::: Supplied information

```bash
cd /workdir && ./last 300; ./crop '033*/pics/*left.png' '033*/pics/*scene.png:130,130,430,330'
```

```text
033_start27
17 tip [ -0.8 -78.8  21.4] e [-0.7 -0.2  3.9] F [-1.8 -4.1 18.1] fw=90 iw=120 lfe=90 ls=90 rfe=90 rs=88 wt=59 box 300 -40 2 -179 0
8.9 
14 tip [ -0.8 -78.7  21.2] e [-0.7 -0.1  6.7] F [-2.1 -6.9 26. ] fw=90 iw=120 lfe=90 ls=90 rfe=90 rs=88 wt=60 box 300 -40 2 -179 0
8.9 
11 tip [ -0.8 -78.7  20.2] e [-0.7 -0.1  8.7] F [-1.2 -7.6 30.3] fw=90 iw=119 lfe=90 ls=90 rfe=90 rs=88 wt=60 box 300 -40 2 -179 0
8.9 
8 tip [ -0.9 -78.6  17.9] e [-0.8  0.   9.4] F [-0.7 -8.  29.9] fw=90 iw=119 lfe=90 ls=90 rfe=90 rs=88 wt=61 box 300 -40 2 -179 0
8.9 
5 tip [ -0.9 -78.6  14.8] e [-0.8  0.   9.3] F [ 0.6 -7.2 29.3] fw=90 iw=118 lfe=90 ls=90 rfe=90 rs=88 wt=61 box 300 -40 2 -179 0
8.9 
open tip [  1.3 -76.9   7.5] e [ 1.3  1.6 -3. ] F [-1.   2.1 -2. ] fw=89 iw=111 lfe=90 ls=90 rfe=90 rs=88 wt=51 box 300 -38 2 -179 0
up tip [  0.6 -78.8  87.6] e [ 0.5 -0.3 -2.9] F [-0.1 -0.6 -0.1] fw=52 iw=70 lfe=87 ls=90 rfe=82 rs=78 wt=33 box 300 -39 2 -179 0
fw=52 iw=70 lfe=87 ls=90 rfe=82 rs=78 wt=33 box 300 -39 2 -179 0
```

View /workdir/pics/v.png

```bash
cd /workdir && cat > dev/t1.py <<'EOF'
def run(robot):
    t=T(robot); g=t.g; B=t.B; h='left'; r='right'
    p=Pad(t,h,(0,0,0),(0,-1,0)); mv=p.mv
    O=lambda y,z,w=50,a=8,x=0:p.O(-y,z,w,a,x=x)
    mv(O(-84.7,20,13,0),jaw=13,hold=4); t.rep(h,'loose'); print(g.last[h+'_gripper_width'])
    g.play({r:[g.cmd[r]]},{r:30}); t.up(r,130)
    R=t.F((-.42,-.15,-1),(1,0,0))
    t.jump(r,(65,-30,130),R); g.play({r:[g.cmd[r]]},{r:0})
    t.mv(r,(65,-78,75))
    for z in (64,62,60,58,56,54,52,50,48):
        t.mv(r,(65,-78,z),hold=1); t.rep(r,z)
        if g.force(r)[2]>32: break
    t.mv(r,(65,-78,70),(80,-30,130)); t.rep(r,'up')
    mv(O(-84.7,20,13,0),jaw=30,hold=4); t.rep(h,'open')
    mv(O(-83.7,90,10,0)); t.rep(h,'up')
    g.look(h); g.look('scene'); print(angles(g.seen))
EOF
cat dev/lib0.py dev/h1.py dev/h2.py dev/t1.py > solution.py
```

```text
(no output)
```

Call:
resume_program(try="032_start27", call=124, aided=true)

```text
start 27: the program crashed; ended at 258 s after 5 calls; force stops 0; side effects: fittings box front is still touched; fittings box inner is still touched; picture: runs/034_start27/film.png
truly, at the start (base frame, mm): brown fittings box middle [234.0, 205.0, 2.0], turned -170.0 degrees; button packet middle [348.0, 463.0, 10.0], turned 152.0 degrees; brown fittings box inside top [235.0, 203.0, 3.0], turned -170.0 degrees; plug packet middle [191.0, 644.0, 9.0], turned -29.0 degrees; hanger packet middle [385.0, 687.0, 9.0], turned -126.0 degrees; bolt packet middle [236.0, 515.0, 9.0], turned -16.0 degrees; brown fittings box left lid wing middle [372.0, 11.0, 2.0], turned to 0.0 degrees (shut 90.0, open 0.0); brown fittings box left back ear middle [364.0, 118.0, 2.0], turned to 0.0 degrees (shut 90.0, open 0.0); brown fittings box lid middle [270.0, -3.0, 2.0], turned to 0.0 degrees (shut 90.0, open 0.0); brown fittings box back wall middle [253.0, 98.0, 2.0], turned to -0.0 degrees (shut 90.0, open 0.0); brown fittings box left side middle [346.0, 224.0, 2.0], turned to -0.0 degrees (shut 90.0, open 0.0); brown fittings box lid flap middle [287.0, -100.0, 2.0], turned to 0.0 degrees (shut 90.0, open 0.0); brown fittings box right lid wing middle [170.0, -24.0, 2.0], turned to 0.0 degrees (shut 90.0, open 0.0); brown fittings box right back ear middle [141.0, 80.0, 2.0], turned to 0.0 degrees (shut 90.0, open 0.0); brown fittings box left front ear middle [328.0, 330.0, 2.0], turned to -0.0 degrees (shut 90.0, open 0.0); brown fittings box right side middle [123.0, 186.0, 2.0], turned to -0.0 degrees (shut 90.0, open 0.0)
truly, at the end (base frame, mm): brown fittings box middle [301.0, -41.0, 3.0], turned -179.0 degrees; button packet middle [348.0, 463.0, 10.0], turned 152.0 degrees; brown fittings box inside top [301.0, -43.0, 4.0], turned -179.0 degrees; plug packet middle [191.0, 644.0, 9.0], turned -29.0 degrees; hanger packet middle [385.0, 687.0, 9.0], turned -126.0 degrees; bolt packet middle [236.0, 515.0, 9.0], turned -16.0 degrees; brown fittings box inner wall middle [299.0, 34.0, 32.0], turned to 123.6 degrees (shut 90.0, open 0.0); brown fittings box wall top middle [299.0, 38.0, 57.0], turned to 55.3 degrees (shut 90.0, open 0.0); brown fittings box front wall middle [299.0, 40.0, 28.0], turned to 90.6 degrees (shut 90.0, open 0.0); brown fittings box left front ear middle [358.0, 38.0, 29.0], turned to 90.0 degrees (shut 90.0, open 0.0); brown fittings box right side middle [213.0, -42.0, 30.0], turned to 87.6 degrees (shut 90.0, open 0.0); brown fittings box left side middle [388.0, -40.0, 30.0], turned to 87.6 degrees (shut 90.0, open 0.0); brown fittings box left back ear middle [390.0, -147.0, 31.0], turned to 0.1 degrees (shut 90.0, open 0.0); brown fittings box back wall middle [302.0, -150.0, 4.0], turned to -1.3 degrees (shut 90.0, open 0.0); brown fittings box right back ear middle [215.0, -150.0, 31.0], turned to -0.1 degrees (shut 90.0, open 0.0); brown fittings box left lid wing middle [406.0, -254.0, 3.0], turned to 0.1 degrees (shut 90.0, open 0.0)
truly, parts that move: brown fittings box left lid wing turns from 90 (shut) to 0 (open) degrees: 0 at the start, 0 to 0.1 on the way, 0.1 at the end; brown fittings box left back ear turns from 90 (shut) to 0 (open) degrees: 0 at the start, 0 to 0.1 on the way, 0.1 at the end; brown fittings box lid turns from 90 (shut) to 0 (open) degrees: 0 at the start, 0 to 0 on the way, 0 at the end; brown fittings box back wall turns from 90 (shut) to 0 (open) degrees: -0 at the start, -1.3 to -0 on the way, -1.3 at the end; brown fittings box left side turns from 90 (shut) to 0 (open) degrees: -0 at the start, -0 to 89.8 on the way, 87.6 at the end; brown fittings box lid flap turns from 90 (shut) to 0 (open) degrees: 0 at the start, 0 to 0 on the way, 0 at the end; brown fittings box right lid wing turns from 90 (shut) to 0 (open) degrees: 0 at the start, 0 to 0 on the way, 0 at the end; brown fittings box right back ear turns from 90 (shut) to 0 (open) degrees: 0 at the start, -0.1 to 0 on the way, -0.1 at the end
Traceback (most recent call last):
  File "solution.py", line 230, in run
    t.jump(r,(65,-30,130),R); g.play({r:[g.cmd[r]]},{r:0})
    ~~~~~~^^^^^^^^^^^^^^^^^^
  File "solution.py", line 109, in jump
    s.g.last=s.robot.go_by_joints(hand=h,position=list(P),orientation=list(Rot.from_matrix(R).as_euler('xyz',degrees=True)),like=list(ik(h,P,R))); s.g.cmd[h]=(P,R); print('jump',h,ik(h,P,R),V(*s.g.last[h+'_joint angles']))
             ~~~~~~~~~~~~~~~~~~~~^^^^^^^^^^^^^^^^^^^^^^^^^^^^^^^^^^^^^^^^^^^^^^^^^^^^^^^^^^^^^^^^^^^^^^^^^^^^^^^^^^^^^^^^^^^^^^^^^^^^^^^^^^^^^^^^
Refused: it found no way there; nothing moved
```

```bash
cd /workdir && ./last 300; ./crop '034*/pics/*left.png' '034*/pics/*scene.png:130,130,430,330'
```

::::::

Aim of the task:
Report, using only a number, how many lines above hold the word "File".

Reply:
2